9. Enhancing Wellbeing
Another
benefit of improved productivity is personal well‐being. Well‐being can be described as a state where
you’re healthy, comfortable and happy. When you’re more in control of your
workload, you can be more in control of your life, having time to include
exercise, to cook healthy food and rest when you need to relax. With less
stress, you can listen to your body and give it more of what it needs. All the
good things in life are within your reach. All it takes is a few little
changes, and you’ll see them all add up to stunning results.
10. Improving Morale
When
companies help employees become more organised and productive, they’re
investing in the well‐being
of the employee. Many workers see productivity as a way to squeeze more work
out of the worker. This vision has to change. Increased productivity is a
positive outcome for all involved. When employees understand what improving their
efficiency can mean to them reduced stress and increased control, well‐being and focus – they can then embrace
the process and accept the benefits that can be gained.
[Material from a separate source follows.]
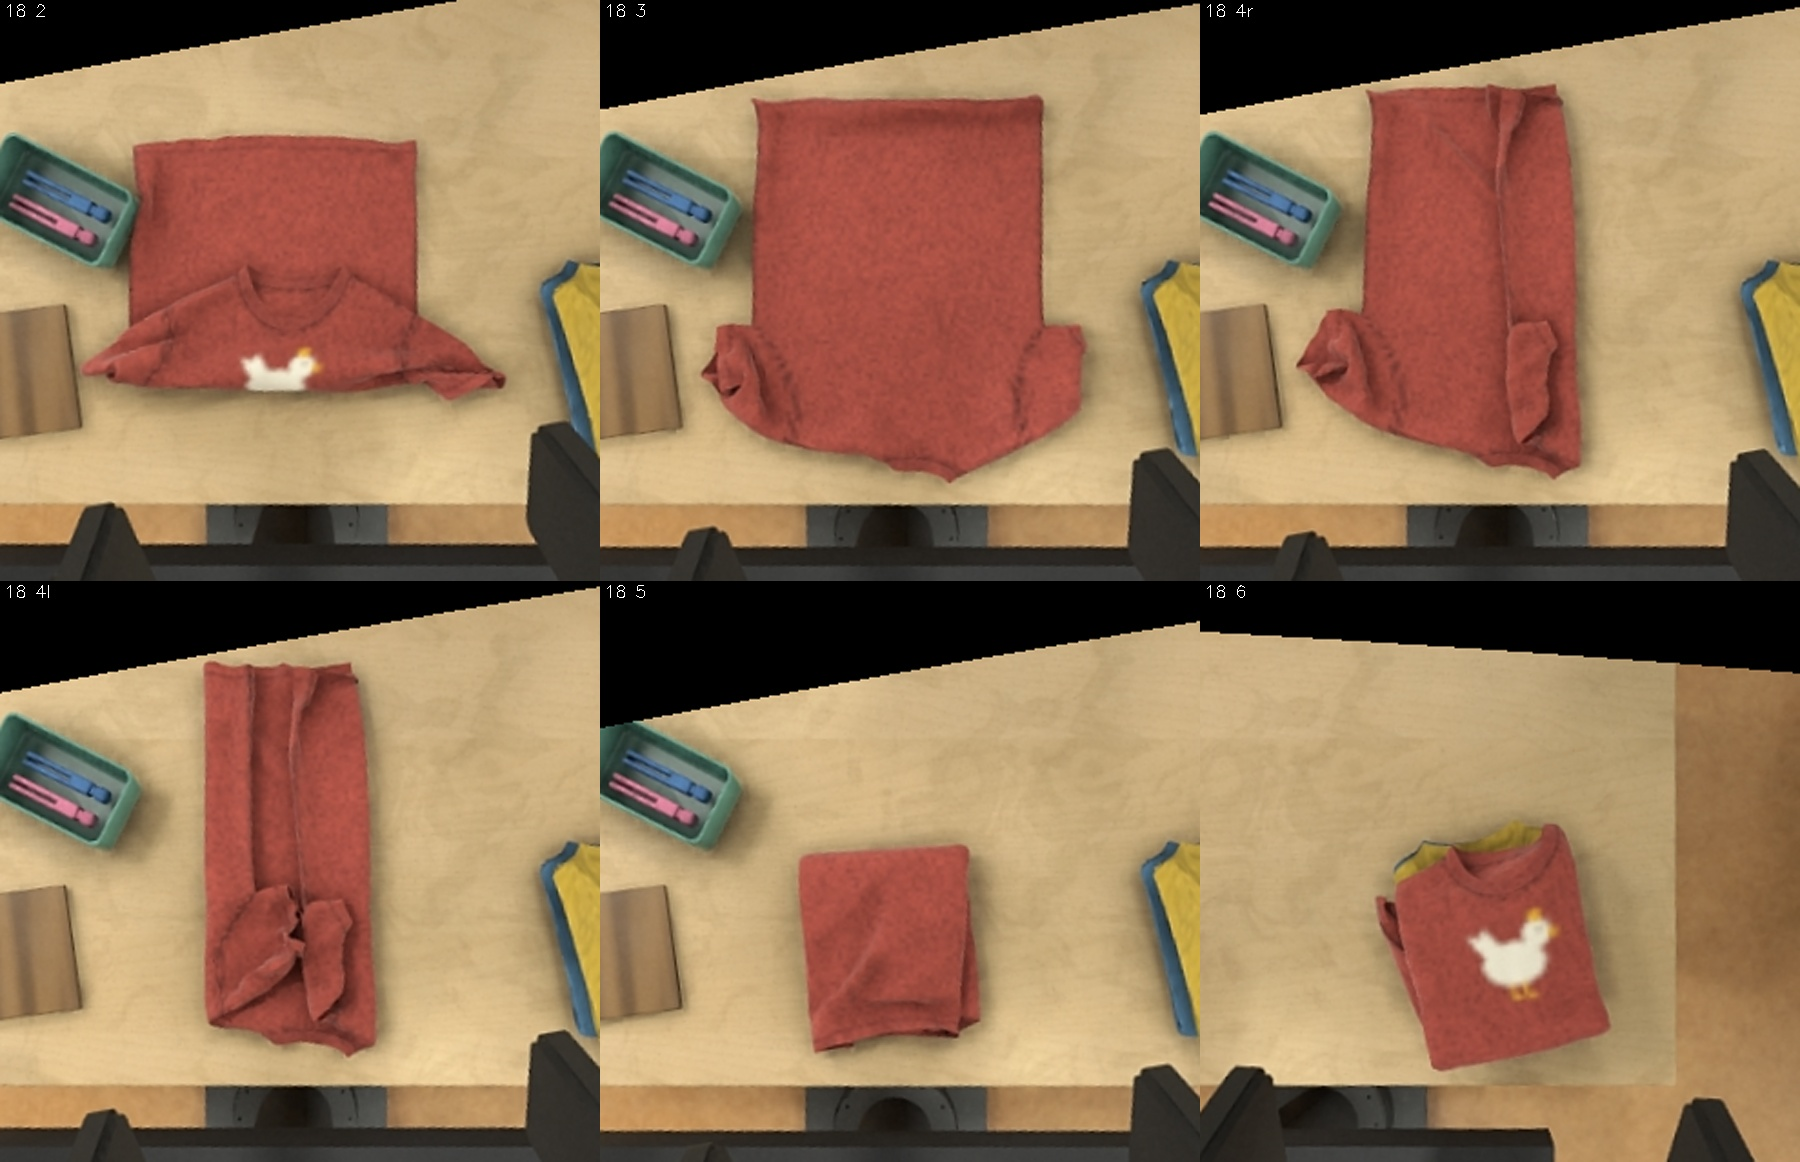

When employees reap the
benefits of increased efficiencies, it usually improves their morale and
commitment toward the company.
11. Increasing Engagement
More
productive workers are usually more engaged in their work. Engagement is a
result of a number of factors, which are often linked to the quality of
leadership, the amount of autonomy an individual feels and the degree to which
they feel in control of their work and workload. When the effort your put into
your work makes a difference and your aren’t just treading water, you’ll be
more focused and engaged. When employees take control to get their work lives
organised, it usually leads to increased focus, commitment and engagement, or
they will move on to another job role that they feel is more suitable for them.
The Company
The employees
themselves are an investment, and like any investment, they should yield a
healthy or worthwhile return to the company. Therefore, when employees are
highly productive the company achieves its goals of investing in them in the
first place. Productivity also helps to motivate the workplace culture and
boost moral, producing an even better company environment.
Governments
Higher
economic growth will also generate larger tax payments for governments. This
allows governments to invest more towards infrastructure and social services (as noted above).